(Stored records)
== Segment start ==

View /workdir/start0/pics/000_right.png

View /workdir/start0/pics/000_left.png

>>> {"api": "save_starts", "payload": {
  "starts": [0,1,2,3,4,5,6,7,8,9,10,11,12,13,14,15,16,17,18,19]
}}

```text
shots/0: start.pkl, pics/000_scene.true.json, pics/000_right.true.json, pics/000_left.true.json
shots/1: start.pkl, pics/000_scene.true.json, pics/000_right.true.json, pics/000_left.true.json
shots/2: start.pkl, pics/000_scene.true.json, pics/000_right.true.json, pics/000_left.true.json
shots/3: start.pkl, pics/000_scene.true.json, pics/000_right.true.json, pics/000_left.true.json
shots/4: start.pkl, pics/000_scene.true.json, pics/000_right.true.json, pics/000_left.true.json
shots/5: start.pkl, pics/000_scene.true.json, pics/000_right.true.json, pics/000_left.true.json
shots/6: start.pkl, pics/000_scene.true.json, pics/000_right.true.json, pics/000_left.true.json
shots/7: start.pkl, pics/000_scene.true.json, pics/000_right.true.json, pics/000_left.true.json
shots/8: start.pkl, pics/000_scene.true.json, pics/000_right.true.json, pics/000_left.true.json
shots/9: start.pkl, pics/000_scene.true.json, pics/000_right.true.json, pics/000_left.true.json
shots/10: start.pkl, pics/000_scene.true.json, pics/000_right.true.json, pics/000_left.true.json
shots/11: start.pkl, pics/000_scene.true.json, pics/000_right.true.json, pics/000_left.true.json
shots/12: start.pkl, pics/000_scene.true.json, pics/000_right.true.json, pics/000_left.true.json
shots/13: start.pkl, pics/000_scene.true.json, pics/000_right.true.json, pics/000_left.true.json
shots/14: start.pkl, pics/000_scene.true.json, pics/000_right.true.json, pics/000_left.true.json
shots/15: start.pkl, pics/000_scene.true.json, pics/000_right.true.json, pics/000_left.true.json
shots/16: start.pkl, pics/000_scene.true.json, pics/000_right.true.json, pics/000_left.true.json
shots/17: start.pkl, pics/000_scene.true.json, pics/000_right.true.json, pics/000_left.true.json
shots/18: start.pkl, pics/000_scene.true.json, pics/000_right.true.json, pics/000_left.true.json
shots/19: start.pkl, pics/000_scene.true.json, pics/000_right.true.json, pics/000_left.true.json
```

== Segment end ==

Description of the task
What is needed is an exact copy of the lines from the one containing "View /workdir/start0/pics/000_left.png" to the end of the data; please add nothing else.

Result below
View /workdir/start0/pics/000_left.png

>>> {"api": "save_starts", "payload": {
  "starts": [0,1,2,3,4,5,6,7,8,9,10,11,12,13,14,15,16,17,18,19]
}}

```text
shots/0: start.pkl, pics/000_scene.true.json, pics/000_right.true.json, pics/000_left.true.json
shots/1: start.pkl, pics/000_scene.true.json, pics/000_right.true.json, pics/000_left.true.json
shots/2: start.pkl, pics/000_scene.true.json, pics/000_right.true.json, pics/000_left.true.json
shots/3: start.pkl, pics/000_scene.true.json, pics/000_right.true.json, pics/000_left.true.json
shots/4: start.pkl, pics/000_scene.true.json, pics/000_right.true.json, pics/000_left.true.json
shots/5: start.pkl, pics/000_scene.true.json, pics/000_right.true.json, pics/000_left.true.json
shots/6: start.pkl, pics/000_scene.true.json, pics/000_right.true.json, pics/000_left.true.json
shots/7: start.pkl, pics/000_scene.true.json, pics/000_right.true.json, pics/000_left.true.json
shots/8: start.pkl, pics/000_scene.true.json, pics/000_right.true.json, pics/000_left.true.json
shots/9: start.pkl, pics/000_scene.true.json, pics/000_right.true.json, pics/000_left.true.json
shots/10: start.pkl, pics/000_scene.true.json, pics/000_right.true.json, pics/000_left.true.json
shots/11: start.pkl, pics/000_scene.true.json, pics/000_right.true.json, pics/000_left.true.json
shots/12: start.pkl, pics/000_scene.true.json, pics/000_right.true.json, pics/000_left.true.json
shots/13: start.pkl, pics/000_scene.true.json, pics/000_right.true.json, pics/000_left.true.json
shots/14: start.pkl, pics/000_scene.true.json, pics/000_right.true.json, pics/000_left.true.json
shots/15: start.pkl, pics/000_scene.true.json, pics/000_right.true.json, pics/000_left.true.json
shots/16: start.pkl, pics/000_scene.true.json, pics/000_right.true.json, pics/000_left.true.json
shots/17: start.pkl, pics/000_scene.true.json, pics/000_right.true.json, pics/000_left.true.json
shots/18: start.pkl, pics/000_scene.true.json, pics/000_right.true.json, pics/000_left.true.json
shots/19: start.pkl, pics/000_scene.true.json, pics/000_right.true.json, pics/000_left.true.json
```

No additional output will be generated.